Eines Tages in den Ferien kam Pastor Schmidt auf seinem Motorrad zu Besuch. Er blieb zu Mittag und wie gewöhnlich fing dann gegen eins der Südwest-Wind zu wehen an. Gegen drei Uhr blies er dann aber so heftig, dass der Pastor unmöglich mit dem Motorrad fahren konnte. Vater sagte: „Bruno, lade das Motorrad auf den Nash und bringe den Pastor heim.“ Ich gab zu bedenken, dass ich ja noch keinen Führerschein besaß. Vater sagte: „Wenn der Pastor nicht heimkommt, hat er ganz andere Sorgen, also lasst euch nicht erwischen und bringe bitte noch die Post mit.“ So fuhr ich mit Pastors Segen das erste Mal selbständig in die Stadt hinein. Zuerst lud ich den Pastor bei der Kirche ab, danach fuhr ich zur Post, die in derselben Straße lag wie das Magistratsgebäude und die Polizeistation. Angeberisch, wie ich mich fühlte, fuhr ich dann auch noch zu Kurt und besuchte ihn im Schülerheim. Alles ging gut und ich kam ohne Probleme wieder zu Hause an. Von da ab fuhr ich auch oft allein mit dem Motorrad in die Stadt. Führerscheinlos, wie ich war, verließ ich mich dabei immer „auf Pastors Segen“. Bald war es die normalste Sache der Welt und es war allseits bekannt, dass Bruno in Swakopmund herumfuhr. Ich wurde niemals erwischt.

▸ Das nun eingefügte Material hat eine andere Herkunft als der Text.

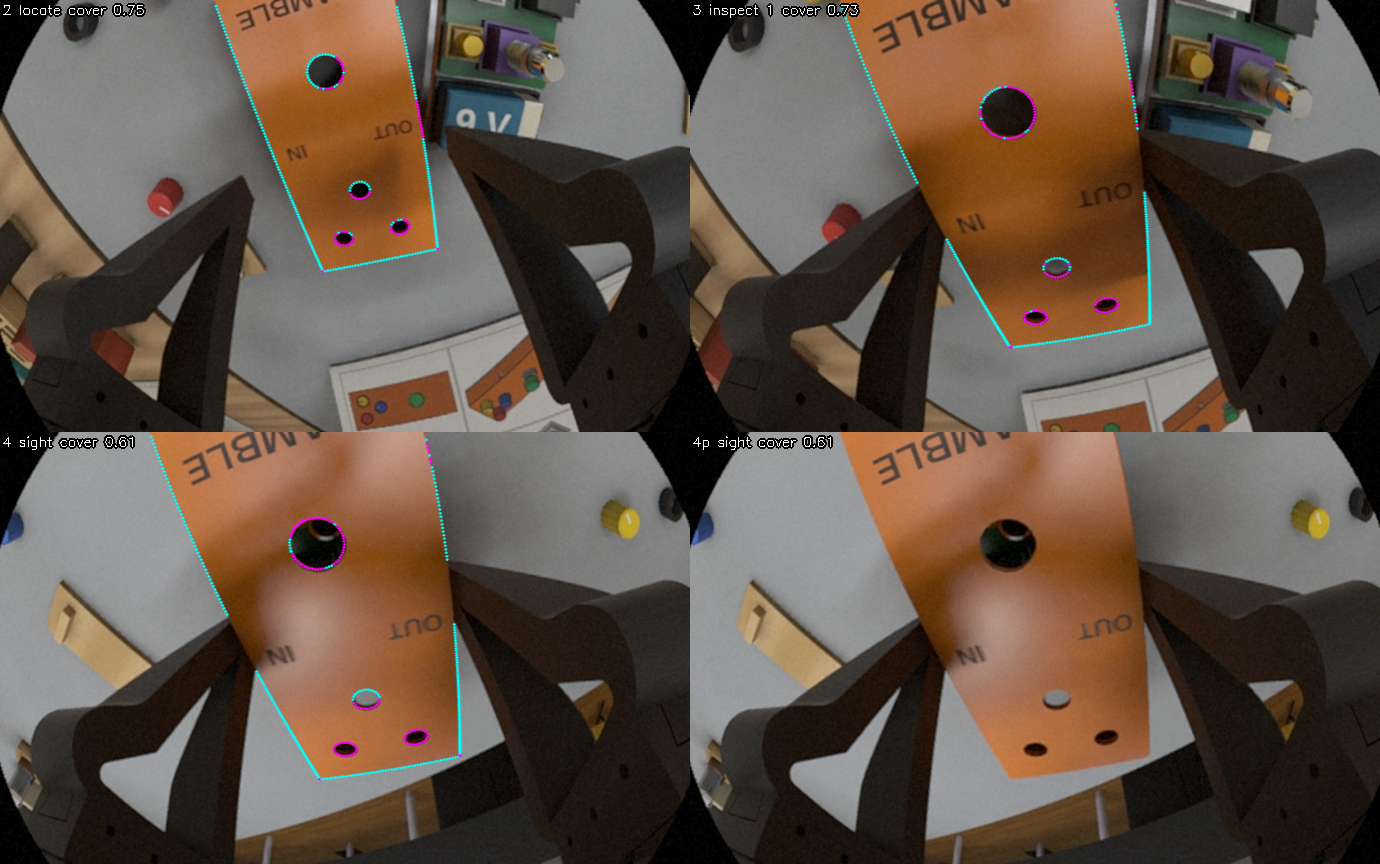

Das Problem kam dann erst, als ich sechzehn Jahre alt wurde und nun tatsächlich den Führerschein machen musste. Zuerst musste man einen Lehrschein beantragen, den man ohne Fahrprüfung bekam. Mit Lehrschein durfte man dann in Begleitung eines erwachsenen Führerscheininhabers das Fahren üben. Wenn man das gut genug konnte, prüfte die Polizei die Fahrtüchtigkeit. Erst dann erhielt man den eigentlichen Führerschein.